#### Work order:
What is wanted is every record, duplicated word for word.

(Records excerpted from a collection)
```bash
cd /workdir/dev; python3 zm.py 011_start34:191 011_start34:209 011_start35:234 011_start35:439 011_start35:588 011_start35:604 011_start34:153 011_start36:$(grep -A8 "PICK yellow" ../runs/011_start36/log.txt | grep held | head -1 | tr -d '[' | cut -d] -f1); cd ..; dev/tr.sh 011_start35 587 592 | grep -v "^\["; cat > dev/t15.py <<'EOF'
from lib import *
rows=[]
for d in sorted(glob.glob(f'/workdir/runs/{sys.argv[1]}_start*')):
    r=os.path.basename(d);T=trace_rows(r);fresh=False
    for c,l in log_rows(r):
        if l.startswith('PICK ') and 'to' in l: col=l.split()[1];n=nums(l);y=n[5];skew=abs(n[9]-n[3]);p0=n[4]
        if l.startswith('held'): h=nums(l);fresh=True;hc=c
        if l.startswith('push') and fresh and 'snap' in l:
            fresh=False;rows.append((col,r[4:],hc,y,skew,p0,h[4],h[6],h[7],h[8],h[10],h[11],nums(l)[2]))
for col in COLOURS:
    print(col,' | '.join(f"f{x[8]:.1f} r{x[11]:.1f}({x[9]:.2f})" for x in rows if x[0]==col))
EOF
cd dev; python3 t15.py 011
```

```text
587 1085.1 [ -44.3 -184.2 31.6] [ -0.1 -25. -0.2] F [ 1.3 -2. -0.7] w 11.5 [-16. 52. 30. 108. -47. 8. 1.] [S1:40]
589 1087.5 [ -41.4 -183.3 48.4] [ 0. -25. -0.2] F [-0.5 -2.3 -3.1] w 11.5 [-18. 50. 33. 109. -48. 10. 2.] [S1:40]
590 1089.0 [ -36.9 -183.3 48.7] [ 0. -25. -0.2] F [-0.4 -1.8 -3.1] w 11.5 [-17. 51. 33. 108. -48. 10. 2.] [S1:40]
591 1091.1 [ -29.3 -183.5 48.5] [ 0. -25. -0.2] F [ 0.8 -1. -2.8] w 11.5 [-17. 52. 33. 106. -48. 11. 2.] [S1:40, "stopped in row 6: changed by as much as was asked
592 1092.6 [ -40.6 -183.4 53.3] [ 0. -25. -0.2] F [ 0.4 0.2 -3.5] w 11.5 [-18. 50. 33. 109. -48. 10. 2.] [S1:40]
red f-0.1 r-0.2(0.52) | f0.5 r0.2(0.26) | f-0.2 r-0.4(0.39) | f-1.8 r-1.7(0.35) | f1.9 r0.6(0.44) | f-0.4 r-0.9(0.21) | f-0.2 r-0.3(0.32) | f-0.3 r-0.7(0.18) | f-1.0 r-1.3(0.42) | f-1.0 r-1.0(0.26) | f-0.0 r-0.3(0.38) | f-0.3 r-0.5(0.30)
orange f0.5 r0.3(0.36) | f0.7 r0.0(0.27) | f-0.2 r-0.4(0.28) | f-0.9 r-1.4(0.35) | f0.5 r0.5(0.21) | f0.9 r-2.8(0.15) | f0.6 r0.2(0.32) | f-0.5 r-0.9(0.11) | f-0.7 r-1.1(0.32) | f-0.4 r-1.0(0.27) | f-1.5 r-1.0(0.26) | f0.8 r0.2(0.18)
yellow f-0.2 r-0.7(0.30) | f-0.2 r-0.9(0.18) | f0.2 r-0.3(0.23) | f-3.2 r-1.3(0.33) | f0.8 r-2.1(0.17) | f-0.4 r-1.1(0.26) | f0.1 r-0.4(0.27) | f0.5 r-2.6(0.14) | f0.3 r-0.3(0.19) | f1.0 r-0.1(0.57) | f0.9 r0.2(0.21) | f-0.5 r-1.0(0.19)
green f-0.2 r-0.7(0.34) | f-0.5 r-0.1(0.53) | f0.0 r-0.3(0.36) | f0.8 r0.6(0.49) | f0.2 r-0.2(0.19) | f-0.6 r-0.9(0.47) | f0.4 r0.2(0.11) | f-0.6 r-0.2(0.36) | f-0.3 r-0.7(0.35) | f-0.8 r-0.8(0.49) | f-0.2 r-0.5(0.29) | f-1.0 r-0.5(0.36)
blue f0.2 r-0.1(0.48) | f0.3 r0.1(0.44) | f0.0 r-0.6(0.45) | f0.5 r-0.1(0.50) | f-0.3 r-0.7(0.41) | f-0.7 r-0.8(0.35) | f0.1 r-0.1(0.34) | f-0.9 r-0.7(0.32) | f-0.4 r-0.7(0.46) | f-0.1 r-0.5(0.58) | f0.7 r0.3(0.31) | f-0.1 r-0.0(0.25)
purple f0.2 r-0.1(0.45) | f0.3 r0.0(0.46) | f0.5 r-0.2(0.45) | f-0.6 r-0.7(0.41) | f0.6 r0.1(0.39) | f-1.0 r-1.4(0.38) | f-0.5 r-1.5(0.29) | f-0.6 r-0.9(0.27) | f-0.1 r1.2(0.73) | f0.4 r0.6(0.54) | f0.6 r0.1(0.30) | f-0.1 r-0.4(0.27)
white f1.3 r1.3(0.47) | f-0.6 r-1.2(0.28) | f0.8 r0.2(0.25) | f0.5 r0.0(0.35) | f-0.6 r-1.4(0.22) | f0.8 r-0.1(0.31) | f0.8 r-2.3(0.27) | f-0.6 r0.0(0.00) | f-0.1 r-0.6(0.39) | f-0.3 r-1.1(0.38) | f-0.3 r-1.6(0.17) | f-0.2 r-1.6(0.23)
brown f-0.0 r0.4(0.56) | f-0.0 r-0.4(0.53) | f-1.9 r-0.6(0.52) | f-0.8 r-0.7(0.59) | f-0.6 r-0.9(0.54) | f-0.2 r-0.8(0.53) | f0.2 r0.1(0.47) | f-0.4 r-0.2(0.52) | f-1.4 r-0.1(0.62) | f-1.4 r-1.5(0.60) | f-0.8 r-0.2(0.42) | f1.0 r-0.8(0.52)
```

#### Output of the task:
```bash
cd /workdir/dev; python3 zm.py 011_start34:191 011_start34:209 011_start35:234 011_start35:439 011_start35:588 011_start35:604 011_start34:153 011_start36:$(grep -A8 "PICK yellow" ../runs/011_start36/log.txt | grep held | head -1 | tr -d '[' | cut -d] -f1); cd ..; dev/tr.sh 011_start35 587 592 | grep -v "^\["; cat > dev/t15.py <<'EOF'
from lib import *
rows=[]
for d in sorted(glob.glob(f'/workdir/runs/{sys.argv[1]}_start*')):
    r=os.path.basename(d);T=trace_rows(r);fresh=False
    for c,l in log_rows(r):
        if l.startswith('PICK ') and 'to' in l: col=l.split()[1];n=nums(l);y=n[5];skew=abs(n[9]-n[3]);p0=n[4]
        if l.startswith('held'): h=nums(l);fresh=True;hc=c
        if l.startswith('push') and fresh and 'snap' in l:
            fresh=False;rows.append((col,r[4:],hc,y,skew,p0,h[4],h[6],h[7],h[8],h[10],h[11],nums(l)[2]))
for col in COLOURS:
    print(col,' | '.join(f"f{x[8]:.1f} r{x[11]:.1f}({x[9]:.2f})" for x in rows if x[0]==col))
EOF
cd dev; python3 t15.py 011
```

```text
587 1085.1 [ -44.3 -184.2 31.6] [ -0.1 -25. -0.2] F [ 1.3 -2. -0.7] w 11.5 [-16. 52. 30. 108. -47. 8. 1.] [S1:40]
589 1087.5 [ -41.4 -183.3 48.4] [ 0. -25. -0.2] F [-0.5 -2.3 -3.1] w 11.5 [-18. 50. 33. 109. -48. 10. 2.] [S1:40]
590 1089.0 [ -36.9 -183.3 48.7] [ 0. -25. -0.2] F [-0.4 -1.8 -3.1] w 11.5 [-17. 51. 33. 108. -48. 10. 2.] [S1:40]
591 1091.1 [ -29.3 -183.5 48.5] [ 0. -25. -0.2] F [ 0.8 -1. -2.8] w 11.5 [-17. 52. 33. 106. -48. 11. 2.] [S1:40, "stopped in row 6: changed by as much as was asked
592 1092.6 [ -40.6 -183.4 53.3] [ 0. -25. -0.2] F [ 0.4 0.2 -3.5] w 11.5 [-18. 50. 33. 109. -48. 10. 2.] [S1:40]
red f-0.1 r-0.2(0.52) | f0.5 r0.2(0.26) | f-0.2 r-0.4(0.39) | f-1.8 r-1.7(0.35) | f1.9 r0.6(0.44) | f-0.4 r-0.9(0.21) | f-0.2 r-0.3(0.32) | f-0.3 r-0.7(0.18) | f-1.0 r-1.3(0.42) | f-1.0 r-1.0(0.26) | f-0.0 r-0.3(0.38) | f-0.3 r-0.5(0.30)
orange f0.5 r0.3(0.36) | f0.7 r0.0(0.27) | f-0.2 r-0.4(0.28) | f-0.9 r-1.4(0.35) | f0.5 r0.5(0.21) | f0.9 r-2.8(0.15) | f0.6 r0.2(0.32) | f-0.5 r-0.9(0.11) | f-0.7 r-1.1(0.32) | f-0.4 r-1.0(0.27) | f-1.5 r-1.0(0.26) | f0.8 r0.2(0.18)
yellow f-0.2 r-0.7(0.30) | f-0.2 r-0.9(0.18) | f0.2 r-0.3(0.23) | f-3.2 r-1.3(0.33) | f0.8 r-2.1(0.17) | f-0.4 r-1.1(0.26) | f0.1 r-0.4(0.27) | f0.5 r-2.6(0.14) | f0.3 r-0.3(0.19) | f1.0 r-0.1(0.57) | f0.9 r0.2(0.21) | f-0.5 r-1.0(0.19)
green f-0.2 r-0.7(0.34) | f-0.5 r-0.1(0.53) | f0.0 r-0.3(0.36) | f0.8 r0.6(0.49) | f0.2 r-0.2(0.19) | f-0.6 r-0.9(0.47) | f0.4 r0.2(0.11) | f-0.6 r-0.2(0.36) | f-0.3 r-0.7(0.35) | f-0.8 r-0.8(0.49) | f-0.2 r-0.5(0.29) | f-1.0 r-0.5(0.36)
blue f0.2 r-0.1(0.48) | f0.3 r0.1(0.44) | f0.0 r-0.6(0.45) | f0.5 r-0.1(0.50) | f-0.3 r-0.7(0.41) | f-0.7 r-0.8(0.35) | f0.1 r-0.1(0.34) | f-0.9 r-0.7(0.32) | f-0.4 r-0.7(0.46) | f-0.1 r-0.5(0.58) | f0.7 r0.3(0.31) | f-0.1 r-0.0(0.25)
purple f0.2 r-0.1(0.45) | f0.3 r0.0(0.46) | f0.5 r-0.2(0.45) | f-0.6 r-0.7(0.41) | f0.6 r0.1(0.39) | f-1.0 r-1.4(0.38) | f-0.5 r-1.5(0.29) | f-0.6 r-0.9(0.27) | f-0.1 r1.2(0.73) | f0.4 r0.6(0.54) | f0.6 r0.1(0.30) | f-0.1 r-0.4(0.27)
white f1.3 r1.3(0.47) | f-0.6 r-1.2(0.28) | f0.8 r0.2(0.25) | f0.5 r0.0(0.35) | f-0.6 r-1.4(0.22) | f0.8 r-0.1(0.31) | f0.8 r-2.3(0.27) | f-0.6 r0.0(0.00) | f-0.1 r-0.6(0.39) | f-0.3 r-1.1(0.38) | f-0.3 r-1.6(0.17) | f-0.2 r-1.6(0.23)
brown f-0.0 r0.4(0.56) | f-0.0 r-0.4(0.53) | f-1.9 r-0.6(0.52) | f-0.8 r-0.7(0.59) | f-0.6 r-0.9(0.54) | f-0.2 r-0.8(0.53) | f0.2 r0.1(0.47) | f-0.4 r-0.2(0.52) | f-1.4 r-0.1(0.62) | f-1.4 r-1.5(0.60) | f-0.8 r-0.2(0.42) | f1.0 r-0.8(0.52)
```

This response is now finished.